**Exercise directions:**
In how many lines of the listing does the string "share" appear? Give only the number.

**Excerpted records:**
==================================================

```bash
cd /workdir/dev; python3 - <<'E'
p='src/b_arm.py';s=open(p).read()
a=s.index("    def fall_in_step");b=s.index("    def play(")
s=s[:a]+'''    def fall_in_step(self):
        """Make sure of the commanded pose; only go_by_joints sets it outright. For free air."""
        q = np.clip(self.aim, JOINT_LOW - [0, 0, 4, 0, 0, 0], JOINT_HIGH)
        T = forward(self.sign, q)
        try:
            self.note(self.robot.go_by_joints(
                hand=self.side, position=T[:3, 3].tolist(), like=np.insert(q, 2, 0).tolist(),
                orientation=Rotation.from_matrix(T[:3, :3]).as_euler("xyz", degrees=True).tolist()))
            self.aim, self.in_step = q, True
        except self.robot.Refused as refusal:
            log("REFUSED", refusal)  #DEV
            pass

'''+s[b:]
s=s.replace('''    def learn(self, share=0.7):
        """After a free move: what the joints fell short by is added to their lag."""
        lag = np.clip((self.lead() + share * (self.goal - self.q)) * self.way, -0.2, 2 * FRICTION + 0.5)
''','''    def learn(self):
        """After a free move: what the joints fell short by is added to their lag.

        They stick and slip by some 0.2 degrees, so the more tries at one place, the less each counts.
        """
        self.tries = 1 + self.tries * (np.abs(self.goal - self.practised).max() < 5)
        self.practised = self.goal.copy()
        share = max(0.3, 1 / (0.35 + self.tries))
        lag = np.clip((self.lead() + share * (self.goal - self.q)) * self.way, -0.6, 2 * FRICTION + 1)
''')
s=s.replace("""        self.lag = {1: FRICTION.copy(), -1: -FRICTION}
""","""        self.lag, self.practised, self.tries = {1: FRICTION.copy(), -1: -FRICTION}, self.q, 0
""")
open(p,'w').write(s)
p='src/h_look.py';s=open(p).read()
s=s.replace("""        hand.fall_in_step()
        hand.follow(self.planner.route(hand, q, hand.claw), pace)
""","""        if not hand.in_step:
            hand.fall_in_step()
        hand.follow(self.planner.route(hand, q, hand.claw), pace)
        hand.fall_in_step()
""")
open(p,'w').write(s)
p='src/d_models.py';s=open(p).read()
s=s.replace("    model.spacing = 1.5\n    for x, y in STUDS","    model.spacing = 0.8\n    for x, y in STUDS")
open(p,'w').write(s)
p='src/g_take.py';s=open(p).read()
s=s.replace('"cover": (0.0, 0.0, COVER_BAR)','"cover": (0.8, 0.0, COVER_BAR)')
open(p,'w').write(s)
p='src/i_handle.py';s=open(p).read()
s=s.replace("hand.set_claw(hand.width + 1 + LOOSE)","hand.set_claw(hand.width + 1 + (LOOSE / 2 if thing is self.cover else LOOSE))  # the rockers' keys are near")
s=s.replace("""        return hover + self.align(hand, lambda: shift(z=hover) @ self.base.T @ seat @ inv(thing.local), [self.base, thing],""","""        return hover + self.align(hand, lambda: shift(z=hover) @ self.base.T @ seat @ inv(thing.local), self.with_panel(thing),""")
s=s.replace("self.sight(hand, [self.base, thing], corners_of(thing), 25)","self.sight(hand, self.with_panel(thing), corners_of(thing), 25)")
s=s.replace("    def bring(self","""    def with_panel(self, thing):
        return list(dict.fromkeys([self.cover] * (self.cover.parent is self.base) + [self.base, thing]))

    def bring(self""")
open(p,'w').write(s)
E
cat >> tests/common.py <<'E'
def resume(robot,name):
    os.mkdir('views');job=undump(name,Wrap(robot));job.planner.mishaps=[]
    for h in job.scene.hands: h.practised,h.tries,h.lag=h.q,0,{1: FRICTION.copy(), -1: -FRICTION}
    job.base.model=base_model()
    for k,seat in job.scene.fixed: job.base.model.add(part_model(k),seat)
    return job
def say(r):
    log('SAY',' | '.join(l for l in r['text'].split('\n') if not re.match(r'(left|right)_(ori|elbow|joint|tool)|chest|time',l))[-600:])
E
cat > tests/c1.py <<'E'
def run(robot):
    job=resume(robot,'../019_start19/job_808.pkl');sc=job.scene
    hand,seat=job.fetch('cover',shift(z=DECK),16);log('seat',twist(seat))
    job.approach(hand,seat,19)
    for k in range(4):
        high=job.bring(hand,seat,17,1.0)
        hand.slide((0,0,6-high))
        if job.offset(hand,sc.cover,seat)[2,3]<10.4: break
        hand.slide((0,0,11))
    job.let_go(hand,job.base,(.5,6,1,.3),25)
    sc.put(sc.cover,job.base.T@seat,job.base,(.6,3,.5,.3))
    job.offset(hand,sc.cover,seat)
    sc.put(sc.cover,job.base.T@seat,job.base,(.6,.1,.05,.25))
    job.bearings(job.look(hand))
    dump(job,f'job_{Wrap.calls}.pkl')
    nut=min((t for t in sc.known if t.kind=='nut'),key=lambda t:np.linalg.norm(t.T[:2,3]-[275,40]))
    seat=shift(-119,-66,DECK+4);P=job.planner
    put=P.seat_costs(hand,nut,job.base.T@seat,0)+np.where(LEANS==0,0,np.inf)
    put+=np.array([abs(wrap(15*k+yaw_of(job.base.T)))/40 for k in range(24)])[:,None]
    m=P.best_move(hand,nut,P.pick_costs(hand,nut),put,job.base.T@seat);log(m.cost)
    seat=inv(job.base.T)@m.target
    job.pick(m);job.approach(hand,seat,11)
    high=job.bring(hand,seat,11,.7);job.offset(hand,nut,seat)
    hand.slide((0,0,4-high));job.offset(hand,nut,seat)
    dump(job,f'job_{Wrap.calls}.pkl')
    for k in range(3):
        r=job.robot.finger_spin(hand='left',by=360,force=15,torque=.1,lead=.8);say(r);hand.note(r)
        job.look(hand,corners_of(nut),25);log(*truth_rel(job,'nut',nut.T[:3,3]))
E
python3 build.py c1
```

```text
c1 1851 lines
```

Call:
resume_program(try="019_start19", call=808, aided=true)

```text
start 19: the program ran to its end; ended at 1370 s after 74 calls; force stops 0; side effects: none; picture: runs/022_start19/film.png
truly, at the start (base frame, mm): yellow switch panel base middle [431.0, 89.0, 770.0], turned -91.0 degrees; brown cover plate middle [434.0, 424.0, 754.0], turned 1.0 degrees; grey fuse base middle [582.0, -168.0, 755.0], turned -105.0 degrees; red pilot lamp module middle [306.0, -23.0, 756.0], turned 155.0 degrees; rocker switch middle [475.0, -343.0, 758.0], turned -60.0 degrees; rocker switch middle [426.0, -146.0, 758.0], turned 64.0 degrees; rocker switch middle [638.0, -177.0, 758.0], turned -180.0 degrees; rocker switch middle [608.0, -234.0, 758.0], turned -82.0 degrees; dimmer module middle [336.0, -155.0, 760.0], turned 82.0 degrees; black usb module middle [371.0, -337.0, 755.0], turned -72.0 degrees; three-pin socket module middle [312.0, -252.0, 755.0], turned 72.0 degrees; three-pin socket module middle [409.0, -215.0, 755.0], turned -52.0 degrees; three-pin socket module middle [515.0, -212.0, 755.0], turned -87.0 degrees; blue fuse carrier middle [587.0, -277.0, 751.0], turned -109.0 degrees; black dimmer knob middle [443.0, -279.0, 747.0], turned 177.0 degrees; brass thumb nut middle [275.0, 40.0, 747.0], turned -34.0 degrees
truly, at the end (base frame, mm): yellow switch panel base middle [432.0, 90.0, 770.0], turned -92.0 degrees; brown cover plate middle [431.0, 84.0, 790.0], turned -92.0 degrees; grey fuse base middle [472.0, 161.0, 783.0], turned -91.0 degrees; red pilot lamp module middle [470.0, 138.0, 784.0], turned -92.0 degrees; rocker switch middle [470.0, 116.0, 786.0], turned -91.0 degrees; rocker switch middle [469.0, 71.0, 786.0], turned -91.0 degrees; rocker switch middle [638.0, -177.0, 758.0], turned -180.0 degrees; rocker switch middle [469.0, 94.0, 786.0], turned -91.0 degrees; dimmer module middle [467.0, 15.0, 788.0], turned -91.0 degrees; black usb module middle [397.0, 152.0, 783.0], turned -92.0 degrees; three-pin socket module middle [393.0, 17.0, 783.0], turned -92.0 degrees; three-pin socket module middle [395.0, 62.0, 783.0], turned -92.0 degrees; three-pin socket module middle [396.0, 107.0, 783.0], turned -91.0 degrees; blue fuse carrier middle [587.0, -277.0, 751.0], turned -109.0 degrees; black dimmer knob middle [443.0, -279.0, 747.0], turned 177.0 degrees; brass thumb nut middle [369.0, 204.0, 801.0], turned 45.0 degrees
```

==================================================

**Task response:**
4